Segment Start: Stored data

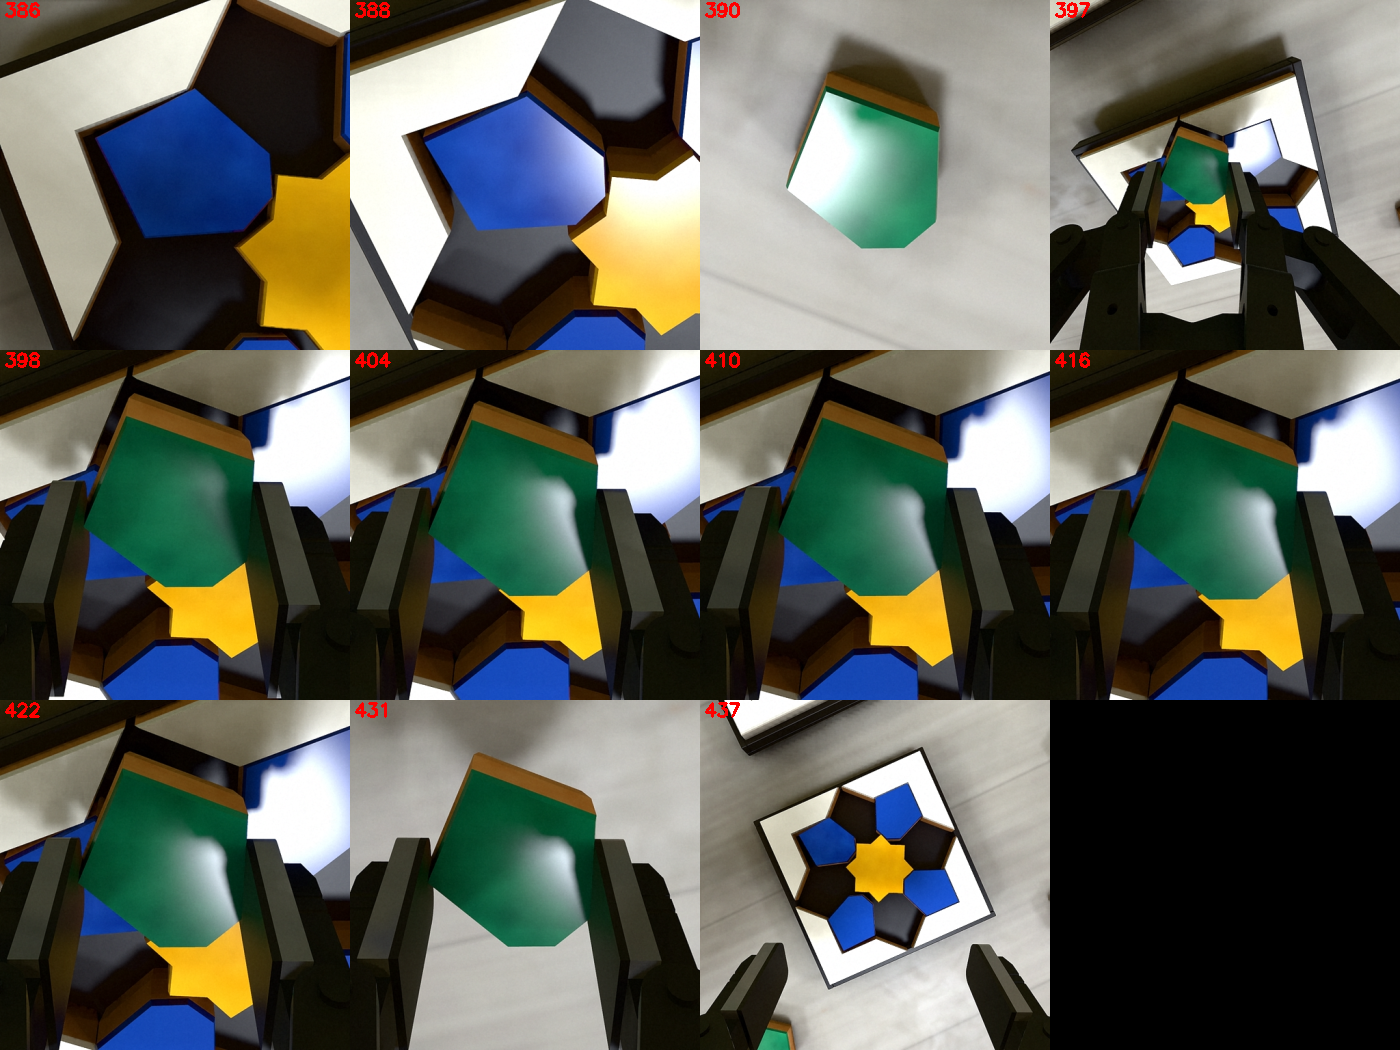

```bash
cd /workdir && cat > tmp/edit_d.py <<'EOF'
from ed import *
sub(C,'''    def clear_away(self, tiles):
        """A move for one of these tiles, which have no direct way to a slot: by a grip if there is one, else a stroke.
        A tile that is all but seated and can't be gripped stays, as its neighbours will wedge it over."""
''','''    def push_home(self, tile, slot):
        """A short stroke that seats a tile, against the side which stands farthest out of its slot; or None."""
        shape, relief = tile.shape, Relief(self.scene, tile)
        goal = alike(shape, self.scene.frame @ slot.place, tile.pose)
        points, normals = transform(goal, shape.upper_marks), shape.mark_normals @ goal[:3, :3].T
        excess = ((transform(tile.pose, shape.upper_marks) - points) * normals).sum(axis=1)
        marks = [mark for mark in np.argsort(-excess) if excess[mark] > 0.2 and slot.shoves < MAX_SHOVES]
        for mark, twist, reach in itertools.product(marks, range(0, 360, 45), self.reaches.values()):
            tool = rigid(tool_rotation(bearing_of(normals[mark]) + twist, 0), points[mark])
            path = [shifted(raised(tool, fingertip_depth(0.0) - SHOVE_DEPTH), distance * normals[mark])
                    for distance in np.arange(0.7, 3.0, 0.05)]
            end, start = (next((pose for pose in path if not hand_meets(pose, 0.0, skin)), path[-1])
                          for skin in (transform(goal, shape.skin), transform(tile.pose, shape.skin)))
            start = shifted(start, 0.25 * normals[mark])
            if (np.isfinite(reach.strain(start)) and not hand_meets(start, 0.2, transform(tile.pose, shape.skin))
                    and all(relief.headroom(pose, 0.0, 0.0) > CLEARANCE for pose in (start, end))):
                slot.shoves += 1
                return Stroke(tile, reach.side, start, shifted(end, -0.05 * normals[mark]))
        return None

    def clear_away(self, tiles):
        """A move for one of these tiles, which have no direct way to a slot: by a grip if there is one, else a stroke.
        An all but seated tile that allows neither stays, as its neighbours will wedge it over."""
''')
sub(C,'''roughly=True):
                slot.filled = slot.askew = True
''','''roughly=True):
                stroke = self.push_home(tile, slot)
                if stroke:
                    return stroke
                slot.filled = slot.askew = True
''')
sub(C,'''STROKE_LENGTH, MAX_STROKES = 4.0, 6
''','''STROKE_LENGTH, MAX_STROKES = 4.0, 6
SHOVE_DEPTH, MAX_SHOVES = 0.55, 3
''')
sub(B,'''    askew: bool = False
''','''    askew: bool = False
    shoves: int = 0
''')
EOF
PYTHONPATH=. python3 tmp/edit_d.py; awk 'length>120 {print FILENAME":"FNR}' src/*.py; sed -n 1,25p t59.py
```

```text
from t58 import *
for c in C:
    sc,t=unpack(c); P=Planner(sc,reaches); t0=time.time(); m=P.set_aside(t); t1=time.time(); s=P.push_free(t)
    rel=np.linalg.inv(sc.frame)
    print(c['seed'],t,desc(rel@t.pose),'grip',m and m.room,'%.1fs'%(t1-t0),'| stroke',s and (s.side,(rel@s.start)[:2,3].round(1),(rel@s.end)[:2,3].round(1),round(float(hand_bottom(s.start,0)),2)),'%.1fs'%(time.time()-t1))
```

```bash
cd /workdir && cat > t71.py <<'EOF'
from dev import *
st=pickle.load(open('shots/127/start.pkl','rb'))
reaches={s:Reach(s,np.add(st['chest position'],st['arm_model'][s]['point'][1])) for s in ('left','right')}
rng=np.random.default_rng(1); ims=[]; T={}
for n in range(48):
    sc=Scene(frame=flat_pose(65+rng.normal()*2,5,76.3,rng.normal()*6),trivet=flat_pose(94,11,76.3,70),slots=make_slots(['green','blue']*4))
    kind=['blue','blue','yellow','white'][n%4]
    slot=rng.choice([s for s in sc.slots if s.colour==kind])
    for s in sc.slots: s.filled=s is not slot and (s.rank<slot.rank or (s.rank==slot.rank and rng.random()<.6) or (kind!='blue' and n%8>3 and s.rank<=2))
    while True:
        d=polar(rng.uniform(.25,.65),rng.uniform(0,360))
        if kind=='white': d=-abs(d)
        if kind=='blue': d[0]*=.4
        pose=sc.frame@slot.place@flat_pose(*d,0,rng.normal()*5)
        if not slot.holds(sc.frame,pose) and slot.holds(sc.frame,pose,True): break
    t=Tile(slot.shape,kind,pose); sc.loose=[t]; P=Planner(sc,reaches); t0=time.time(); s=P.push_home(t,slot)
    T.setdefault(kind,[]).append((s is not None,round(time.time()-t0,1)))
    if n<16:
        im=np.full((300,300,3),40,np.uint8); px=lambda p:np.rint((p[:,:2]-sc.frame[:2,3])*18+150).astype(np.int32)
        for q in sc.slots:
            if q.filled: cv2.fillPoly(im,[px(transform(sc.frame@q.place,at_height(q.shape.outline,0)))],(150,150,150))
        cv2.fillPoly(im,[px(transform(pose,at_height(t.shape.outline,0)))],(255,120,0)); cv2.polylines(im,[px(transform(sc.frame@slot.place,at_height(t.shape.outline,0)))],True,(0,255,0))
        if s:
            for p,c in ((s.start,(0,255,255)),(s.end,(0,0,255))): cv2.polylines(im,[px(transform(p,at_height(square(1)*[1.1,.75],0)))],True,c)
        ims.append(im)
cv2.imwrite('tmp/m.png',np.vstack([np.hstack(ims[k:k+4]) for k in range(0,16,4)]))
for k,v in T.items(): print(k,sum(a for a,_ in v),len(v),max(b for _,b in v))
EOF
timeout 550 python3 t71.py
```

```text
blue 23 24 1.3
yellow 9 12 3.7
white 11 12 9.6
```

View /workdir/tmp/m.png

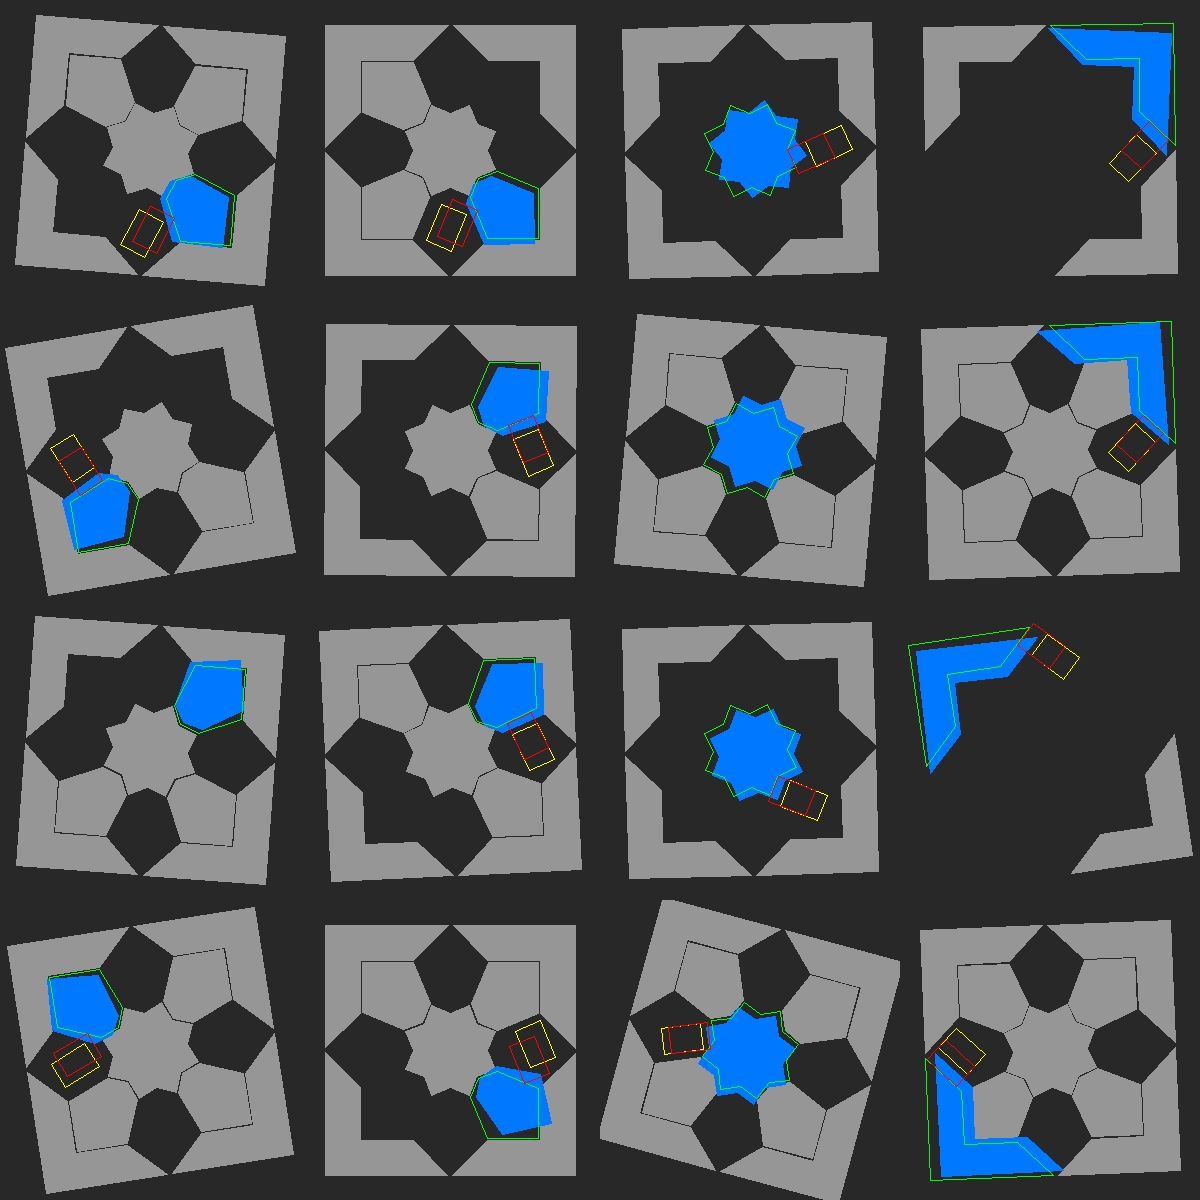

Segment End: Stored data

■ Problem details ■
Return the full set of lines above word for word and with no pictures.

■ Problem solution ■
```bash
cd /workdir && cat > tmp/edit_d.py <<'EOF'
from ed import *
sub(C,'''    def clear_away(self, tiles):
        """A move for one of these tiles, which have no direct way to a slot: by a grip if there is one, else a stroke.
        A tile that is all but seated and can't be gripped stays, as its neighbours will wedge it over."""
''','''    def push_home(self, tile, slot):
        """A short stroke that seats a tile, against the side which stands farthest out of its slot; or None."""
        shape, relief = tile.shape, Relief(self.scene, tile)
        goal = alike(shape, self.scene.frame @ slot.place, tile.pose)
        points, normals = transform(goal, shape.upper_marks), shape.mark_normals @ goal[:3, :3].T
        excess = ((transform(tile.pose, shape.upper_marks) - points) * normals).sum(axis=1)
        marks = [mark for mark in np.argsort(-excess) if excess[mark] > 0.2 and slot.shoves < MAX_SHOVES]
        for mark, twist, reach in itertools.product(marks, range(0, 360, 45), self.reaches.values()):
            tool = rigid(tool_rotation(bearing_of(normals[mark]) + twist, 0), points[mark])
            path = [shifted(raised(tool, fingertip_depth(0.0) - SHOVE_DEPTH), distance * normals[mark])
                    for distance in np.arange(0.7, 3.0, 0.05)]
            end, start = (next((pose for pose in path if not hand_meets(pose, 0.0, skin)), path[-1])
                          for skin in (transform(goal, shape.skin), transform(tile.pose, shape.skin)))
            start = shifted(start, 0.25 * normals[mark])
            if (np.isfinite(reach.strain(start)) and not hand_meets(start, 0.2, transform(tile.pose, shape.skin))
                    and all(relief.headroom(pose, 0.0, 0.0) > CLEARANCE for pose in (start, end))):
                slot.shoves += 1
                return Stroke(tile, reach.side, start, shifted(end, -0.05 * normals[mark]))
        return None

    def clear_away(self, tiles):
        """A move for one of these tiles, which have no direct way to a slot: by a grip if there is one, else a stroke.
        An all but seated tile that allows neither stays, as its neighbours will wedge it over."""
''')
sub(C,'''roughly=True):
                slot.filled = slot.askew = True
''','''roughly=True):
                stroke = self.push_home(tile, slot)
                if stroke:
                    return stroke
                slot.filled = slot.askew = True
''')
sub(C,'''STROKE_LENGTH, MAX_STROKES = 4.0, 6
''','''STROKE_LENGTH, MAX_STROKES = 4.0, 6
SHOVE_DEPTH, MAX_SHOVES = 0.55, 3
''')
sub(B,'''    askew: bool = False
''','''    askew: bool = False
    shoves: int = 0
''')
EOF
PYTHONPATH=. python3 tmp/edit_d.py; awk 'length>120 {print FILENAME":"FNR}' src/*.py; sed -n 1,25p t59.py
```

```text
from t58 import *
for c in C:
    sc,t=unpack(c); P=Planner(sc,reaches); t0=time.time(); m=P.set_aside(t); t1=time.time(); s=P.push_free(t)
    rel=np.linalg.inv(sc.frame)
    print(c['seed'],t,desc(rel@t.pose),'grip',m and m.room,'%.1fs'%(t1-t0),'| stroke',s and (s.side,(rel@s.start)[:2,3].round(1),(rel@s.end)[:2,3].round(1),round(float(hand_bottom(s.start,0)),2)),'%.1fs'%(time.time()-t1))
```

```bash
cd /workdir && cat > t71.py <<'EOF'
from dev import *
st=pickle.load(open('shots/127/start.pkl','rb'))
reaches={s:Reach(s,np.add(st['chest position'],st['arm_model'][s]['point'][1])) for s in ('left','right')}
rng=np.random.default_rng(1); ims=[]; T={}
for n in range(48):
    sc=Scene(frame=flat_pose(65+rng.normal()*2,5,76.3,rng.normal()*6),trivet=flat_pose(94,11,76.3,70),slots=make_slots(['green','blue']*4))
    kind=['blue','blue','yellow','white'][n%4]
    slot=rng.choice([s for s in sc.slots if s.colour==kind])
    for s in sc.slots: s.filled=s is not slot and (s.rank<slot.rank or (s.rank==slot.rank and rng.random()<.6) or (kind!='blue' and n%8>3 and s.rank<=2))
    while True:
        d=polar(rng.uniform(.25,.65),rng.uniform(0,360))
        if kind=='white': d=-abs(d)
        if kind=='blue': d[0]*=.4
        pose=sc.frame@slot.place@flat_pose(*d,0,rng.normal()*5)
        if not slot.holds(sc.frame,pose) and slot.holds(sc.frame,pose,True): break
    t=Tile(slot.shape,kind,pose); sc.loose=[t]; P=Planner(sc,reaches); t0=time.time(); s=P.push_home(t,slot)
    T.setdefault(kind,[]).append((s is not None,round(time.time()-t0,1)))
    if n<16:
        im=np.full((300,300,3),40,np.uint8); px=lambda p:np.rint((p[:,:2]-sc.frame[:2,3])*18+150).astype(np.int32)
        for q in sc.slots:
            if q.filled: cv2.fillPoly(im,[px(transform(sc.frame@q.place,at_height(q.shape.outline,0)))],(150,150,150))
        cv2.fillPoly(im,[px(transform(pose,at_height(t.shape.outline,0)))],(255,120,0)); cv2.polylines(im,[px(transform(sc.frame@slot.place,at_height(t.shape.outline,0)))],True,(0,255,0))
        if s:
            for p,c in ((s.start,(0,255,255)),(s.end,(0,0,255))): cv2.polylines(im,[px(transform(p,at_height(square(1)*[1.1,.75],0)))],True,c)
        ims.append(im)
cv2.imwrite('tmp/m.png',np.vstack([np.hstack(ims[k:k+4]) for k in range(0,16,4)]))
for k,v in T.items(): print(k,sum(a for a,_ in v),len(v),max(b for _,b in v))
EOF
timeout 550 python3 t71.py
```

```text
blue 23 24 1.3
yellow 9 12 3.7
white 11 12 9.6
```

View /workdir/tmp/m.png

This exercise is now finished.